Le dioxyde de vanadium a été intensément étudié par les chercheurs pendant plus de cinq décennies en raison de sa capacité inhabituelle à passer d'isolant à conducteur à la température commodément atteignable de 152 degrés Fahrenheit. Alors que d'autres matériaux sont également capables de cette transition, la plupart se produisent bien en dessous de la température ambiante, faisant du dioxyde de vanadium une meilleure option pour les applications pratiques.
Plus récemment, les scientifiques des matériaux ont exploré comment cette même transition de phase a lieu lorsque la structure atomique du matériau est excitée par un temps extrêmement court, impulsion laser ultrarapide. Ce qui rend le phénomène si difficile à étudier, c'est la vitesse remarquable à laquelle il se produit, environ 100 femtosecondes. C'est un dixième de millionième de millionième de seconde.
Les impulsions de rayons X ultra-lumineuses à la source de lumière cohérente Linac (LCLS) du SLAC, cependant, sont encore plus rapides.
En déclenchant la transition de phase électrique du dioxyde de vanadium avec un laser femtoseconde, puis en faisant cingler ses atomes avec des impulsions de rayons X de quelques dizaines de femtosecondes seulement, les chercheurs ont pu observer la transition se dérouler en détail pour la première fois. Ils ont trouvé que, plutôt que de passer d'une structure atomique à une autre de manière directe, manière collaborative, les atomes de vanadium sont arrivés à leurs destinations par des voies plus imprévisibles et indépendamment les uns des autres.
« Il a été proposé que le matériau passe d'une structure cristalline à l'autre en suivant une logique déterministe, brassage bien défini, " a déclaré Olivier Delaire, professeur agrégé de génie mécanique et de science des matériaux à Duke et l'un des chefs de file de l'étude. "Au lieu de cela, nous avons découvert que, même au sein d'une seule transition, chaque atome fait sa propre chose indépendamment des autres."
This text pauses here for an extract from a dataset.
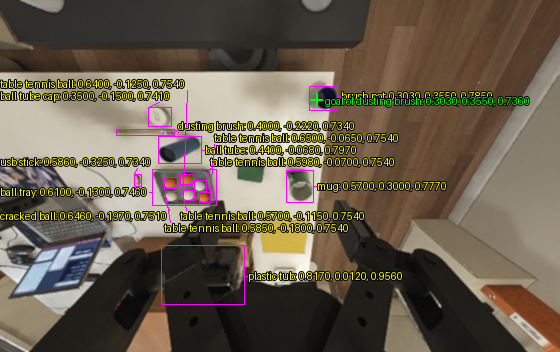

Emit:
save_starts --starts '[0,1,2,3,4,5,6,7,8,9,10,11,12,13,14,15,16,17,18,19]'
"Le trouble que nous avons trouvé est très fort, ce qui signifie que nous devons repenser la façon dont nous étudions tous ces matériaux que nous pensions se comporter de manière uniforme, " dit Simon Wall, professeur associé à l'Institut des sciences photoniques de Barcelone et l'un des responsables de l'étude.
"Ils ne se déplacent pas facilement dans leurs nouvelles positions comme les membres d'un groupe marchant dans un champ ; ils titubent comme des fêtards quittant un bar à l'heure de la fermeture, " Wall a déclaré. "Si notre objectif ultime est de contrôler le comportement de ces matériaux afin que nous puissions les basculer d'une phase à l'autre, il est beaucoup plus difficile de contrôler le chœur ivre que la fanfare."
Pour démêler le sens des observations expérimentales, Le groupe de Delaire à Duke a également dirigé des simulations sur superordinateur de la dynamique atomique dans le matériau. Les simulations ont été exécutées sur des superordinateurs du Centre national de calcul scientifique de la recherche énergétique et de l'Oak Ridge Leadership Computing Facility.
"C'était époustouflant quand mon élève Shan Yang m'a montré les résultats de ses simulations quantiques de mouvements atomiques, " a poursuivi Delaire. " Cela correspondait presque parfaitement aux " films " expérimentaux d'intensités de rayons X enregistrées, même sans avoir besoin de paramètres réglables."
Les études précédentes n'avaient pas accès à la résolution spatiale et temporelle offerte par le LCLS, et ne pouvait mesurer que des moyennes des comportements atomiques du matériau. En raison de ces limites, ils ne pouvaient pas voir l'importance des écarts aléatoires par rapport aux mouvements moyens des atomes de vanadium.
Avec la sensibilité du LCLS cependant, les chercheurs pouvaient avoir une image beaucoup plus claire de ce qui se passait.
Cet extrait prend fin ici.